626 Section 10. Except as otherwise expressly provided in this
627 act and except for this section, which shall take effect upon
628 becoming a law, this act shall take effect July 1, 2025.
629
630 ================= T I T L E A M E N D M E N T ================
631 And the title is amended as follows:
632 Delete everything before the enacting clause
633 and insert:
634 A bill to be entitled
635 An act relating to affordable housing; amending ss.

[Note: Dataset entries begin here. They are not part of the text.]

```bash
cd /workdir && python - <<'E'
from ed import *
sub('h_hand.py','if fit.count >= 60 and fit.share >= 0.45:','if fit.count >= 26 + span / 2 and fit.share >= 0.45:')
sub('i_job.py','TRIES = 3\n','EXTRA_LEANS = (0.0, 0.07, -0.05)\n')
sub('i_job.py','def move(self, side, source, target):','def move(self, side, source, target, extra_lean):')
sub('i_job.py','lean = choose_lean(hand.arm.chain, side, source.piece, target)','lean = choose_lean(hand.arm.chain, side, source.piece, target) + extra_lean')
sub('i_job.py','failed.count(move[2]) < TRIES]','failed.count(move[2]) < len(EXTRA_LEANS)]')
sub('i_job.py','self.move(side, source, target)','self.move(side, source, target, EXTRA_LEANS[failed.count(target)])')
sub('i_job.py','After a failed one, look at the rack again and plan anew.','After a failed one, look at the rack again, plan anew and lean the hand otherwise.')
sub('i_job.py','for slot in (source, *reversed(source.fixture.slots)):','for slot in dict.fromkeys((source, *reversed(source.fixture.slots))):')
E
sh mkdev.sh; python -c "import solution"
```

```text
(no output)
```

636 125.01055 and 166.04151, F.S.; revising applicability;
637 requiring counties and municipalities, respectively,
638 to authorize multifamily and mixed-use residential as
639 allowable uses in portions of flexibly zoned areas
640 under certain circumstances; prohibiting counties and
641 municipalities from imposing certain requirements on
642 proposed multifamily developments; prohibiting
643 counties and municipalities from requiring that more
644 than a specified percentage of a mixed-use residential
645 project be used for certain purposes; revising the
646 density, floor area ratio, or height below which
647 counties and municipalities may not restrict certain
648 developments; defining the term “story” for a proposed
649 development located within a municipality within a
650 certain area of critical state concern; requiring the
651 administrative approval of certain proposed
652 developments without further action by a quasi
653 judicial or administrative board or reviewing body
654 under certain circumstances; requiring counties and
655 municipalities to reduce parking requirements by a
656 specified percentage for certain proposed developments
657 under certain circumstances; requiring counties and
658 municipalities to allow adjacent parcels of land to be
659 included within certain proposed developments;
660 requiring a court to give priority to and render
661 expeditious decisions in certain civil actions;
662 requiring a court to award reasonable attorney fees
663 and costs to a prevailing party in certain civil
664 actions; providing that such attorney fees or costs
665 may not exceed a specified dollar amount; prohibiting
666 the prevailing party from recovering certain other
667 fees or costs; defining terms; authorizing the use of
668 a specified approval process for a proposed
669 development on a parcel of land primarily developed
670 and maintained for specified facilities; authorizing
671 counties and municipalities to restrict the height of
672 such proposed developments under certain
673 circumstances; prohibiting counties and municipalities
674 from imposing certain building moratoriums; providing
675 an exception, subject to certain requirements;
676 providing applicability; authorizing applicants for
677 certain proposed developments to notify the county or
678 municipality, as applicable, by a specified date of
679 its intent to proceed under certain provisions;
680 requiring counties and municipalities to allow certain
681 applicants to submit revised applications, written
682 requests, and notices of intent to account for changes
683 made by the act; amending s. 380.0552, F.S.; revising
684 the maximum hurricane evacuation clearance time for
685 permanent residents, which time is an element for
686 which amendments to local comprehensive plans in the
687 Florida Keys Area must be reviewed for compliance;
688 providing legislative intent; creating s. 420.5098,
689 F.S.; providing legislative findings and intent;
690 defining terms; providing that it is the policy of the
691 state to support housing for certain employees and to
692 permit developers in receipt of certain tax credits
693 and funds to create a specified preference for housing
694 certain employees; requiring that such preference
695 conform to certain requirements; amending s. 760.26,
696 F.S.; providing that it is unlawful to discriminate in
697 land use decisions or in the permitting of development
698 based on the specified nature of a development or
699 proposed development; providing effective dates.